QEEG Comes of Age By Jay Dennis Tarnow, M.D.

For many years, practitioners have claimed that brain functioning can be altered (and improved) through QEEG neurofeedback. Most of the scientific studies attempting to support this claim suffered from methodological weaknesses and in the absence of hard proof, many, including myself, preferred to await better evidence of efficacy and a more rigorous theoretical framework.

A host of recent MRI studies and the emergence of QEEG have provided much of the information that was lacking and have brought neurofeedback into the realm of evidence-based treatment and diagnostic protocols.

Some of this proof emerged almost by accident when a group of adults with bipolar disorder were given EP-MRSI (echo-planar magnetic resonance spectroscopic imaging) diagnostic scans. The test subjects reported significant mood improvement immediately following the scan. A study was designed, making use of sham and control groups, to investigate this phenomenon and, it was concluded that the EP-MRSI did improve mood.

Based on that study, others developed research protocols to investigate whether subjects could gain some control over brain functions through the use of real time MRI imaging. The research supported the contention and patients were able to gain active control over specific areas of brain functioning. These studies bear out what neurofeedback practitioners have been arguing, that patients can make use of real-time information about brain functioning to alter and enhance that function.

These developments did not make EEG neurofeedback immediately useful because while it was clear that EEGs were measuring something, it was not clear what that something was. This is where the significance of QEEG comes into play. QEEG, (with the Q standing for quantitative) quantifies the EEG signal, which allows for comparison with an extensive database of existing QEEGs. This ability to compare individual QEEG results with a vast normative database has provided substantial evidence of a significant relationship between QEEG abnormalities and a variety of disorders of behavior, emotion, thinking, learning and development. For the first time, we are gaining an insight into what it is that QEEGs are measuring and this insight has allowed QEEG technology to be employed not only as a neurofeedback technique, but as a powerful diagnostic aid.

Recent studies, amply cross-validated using other neuroimaging techniques, have shown that the QEEG signal is a good indicator of patterns of cortical stimulation that play a role in many forms of psychiatric disorder. It is particularly useful in distinguishing among disorders which may present similarly from a symptomalogical point of view, but which arise from divergent dysfunctions, helping the clinician choose the most effective treatment approach.

ADHD has been a significant area of study for QEEG researchers, who have demonstrated a distinctive QEEG pattern among individuals with the disorder.

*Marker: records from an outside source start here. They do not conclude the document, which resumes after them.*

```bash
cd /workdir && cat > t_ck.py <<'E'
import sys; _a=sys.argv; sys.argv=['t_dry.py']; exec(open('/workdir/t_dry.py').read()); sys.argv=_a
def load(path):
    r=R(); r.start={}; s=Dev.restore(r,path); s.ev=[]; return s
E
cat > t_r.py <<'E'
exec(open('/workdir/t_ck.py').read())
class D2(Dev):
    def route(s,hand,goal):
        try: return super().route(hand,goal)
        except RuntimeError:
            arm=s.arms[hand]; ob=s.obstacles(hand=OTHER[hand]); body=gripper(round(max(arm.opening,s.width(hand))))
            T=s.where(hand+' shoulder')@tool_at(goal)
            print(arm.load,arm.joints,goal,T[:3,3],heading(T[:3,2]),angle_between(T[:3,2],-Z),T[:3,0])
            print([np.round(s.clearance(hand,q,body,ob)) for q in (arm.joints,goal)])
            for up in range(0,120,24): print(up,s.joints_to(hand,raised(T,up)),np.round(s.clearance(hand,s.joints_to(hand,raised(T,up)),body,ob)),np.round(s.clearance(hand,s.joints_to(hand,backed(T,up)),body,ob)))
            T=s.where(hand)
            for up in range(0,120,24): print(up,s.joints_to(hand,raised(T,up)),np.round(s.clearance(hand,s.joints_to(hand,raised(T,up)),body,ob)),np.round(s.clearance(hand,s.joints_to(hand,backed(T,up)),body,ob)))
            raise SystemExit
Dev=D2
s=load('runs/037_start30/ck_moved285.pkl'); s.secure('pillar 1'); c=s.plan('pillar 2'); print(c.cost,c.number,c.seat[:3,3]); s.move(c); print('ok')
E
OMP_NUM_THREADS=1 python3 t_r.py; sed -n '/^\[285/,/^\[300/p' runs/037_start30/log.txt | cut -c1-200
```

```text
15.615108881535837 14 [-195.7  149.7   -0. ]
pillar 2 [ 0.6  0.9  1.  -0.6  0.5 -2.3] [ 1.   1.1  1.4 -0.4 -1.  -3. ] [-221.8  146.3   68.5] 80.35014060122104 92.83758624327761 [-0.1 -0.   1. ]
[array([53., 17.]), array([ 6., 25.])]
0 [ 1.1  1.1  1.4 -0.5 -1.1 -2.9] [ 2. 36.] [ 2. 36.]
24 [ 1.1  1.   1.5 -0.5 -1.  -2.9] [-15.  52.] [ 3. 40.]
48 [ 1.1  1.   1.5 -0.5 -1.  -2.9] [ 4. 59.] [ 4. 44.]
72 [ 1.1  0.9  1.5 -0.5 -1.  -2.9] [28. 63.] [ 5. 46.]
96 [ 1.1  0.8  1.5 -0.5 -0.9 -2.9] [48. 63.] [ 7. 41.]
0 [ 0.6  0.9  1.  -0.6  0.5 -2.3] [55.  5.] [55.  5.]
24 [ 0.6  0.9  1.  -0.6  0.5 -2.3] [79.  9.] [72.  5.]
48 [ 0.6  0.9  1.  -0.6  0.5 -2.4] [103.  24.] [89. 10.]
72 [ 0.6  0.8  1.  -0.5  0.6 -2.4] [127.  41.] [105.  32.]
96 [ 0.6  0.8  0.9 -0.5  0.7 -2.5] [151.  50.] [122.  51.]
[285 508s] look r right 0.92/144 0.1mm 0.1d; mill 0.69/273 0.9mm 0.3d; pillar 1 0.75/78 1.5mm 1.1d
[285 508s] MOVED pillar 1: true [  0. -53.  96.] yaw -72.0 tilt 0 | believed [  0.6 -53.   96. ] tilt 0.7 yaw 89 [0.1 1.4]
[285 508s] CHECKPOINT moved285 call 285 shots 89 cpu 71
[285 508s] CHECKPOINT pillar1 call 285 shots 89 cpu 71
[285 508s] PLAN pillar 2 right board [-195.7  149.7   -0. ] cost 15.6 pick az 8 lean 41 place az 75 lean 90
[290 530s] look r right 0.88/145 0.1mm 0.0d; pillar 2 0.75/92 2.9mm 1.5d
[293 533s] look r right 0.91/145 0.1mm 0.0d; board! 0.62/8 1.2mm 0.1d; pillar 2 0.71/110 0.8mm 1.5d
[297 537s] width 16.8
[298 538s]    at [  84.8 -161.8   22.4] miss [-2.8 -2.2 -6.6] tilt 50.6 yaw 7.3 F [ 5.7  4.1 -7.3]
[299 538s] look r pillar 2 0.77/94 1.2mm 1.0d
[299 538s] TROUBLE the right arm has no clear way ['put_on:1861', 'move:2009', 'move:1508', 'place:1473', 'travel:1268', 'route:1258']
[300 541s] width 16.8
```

An article by Laurence M. Hirshberg, Ph.D., Sufen Chiu, MD, PhD, and Jean Frazier, MD. in the January 2005 issue of Child & Adolescent Psychiatric Clinics of North America, reports: The bulk of QEEG research into child and adolescent psychiatric disorders has been done with ADHD. Multiple QEEG studies have demonstrated a pattern of electrophysiological abnormality among individuals with this disorder. Discriminant function analysis using QEEG variables has shown very high levels of sensitivity and specificity in identifying ADHD participants in several studies. In fact, in two studies, a single ratio of theta/beta power recorded from a single site resulted in sensitivity levels of 86% and 90% and specificity levels of 94% and 98%. Some experts have recommended that neuroimaging studies be included in the routine assessment of ADHD. This research would suggest that QEEG should be the preferred means, since validity and reliability are high and cost is relatively low.

As a result of the relative maturity and more robust scientific basis of QEEG neuroimaging, the Tarnow Center has begun working with Dr. Johnathan Walker, a Dallas-based neurologist and world-renowned expert in the field of QEEG. Dr. Walker will work with the Center to provide diagnostic support and to develop EEG therapy protocols.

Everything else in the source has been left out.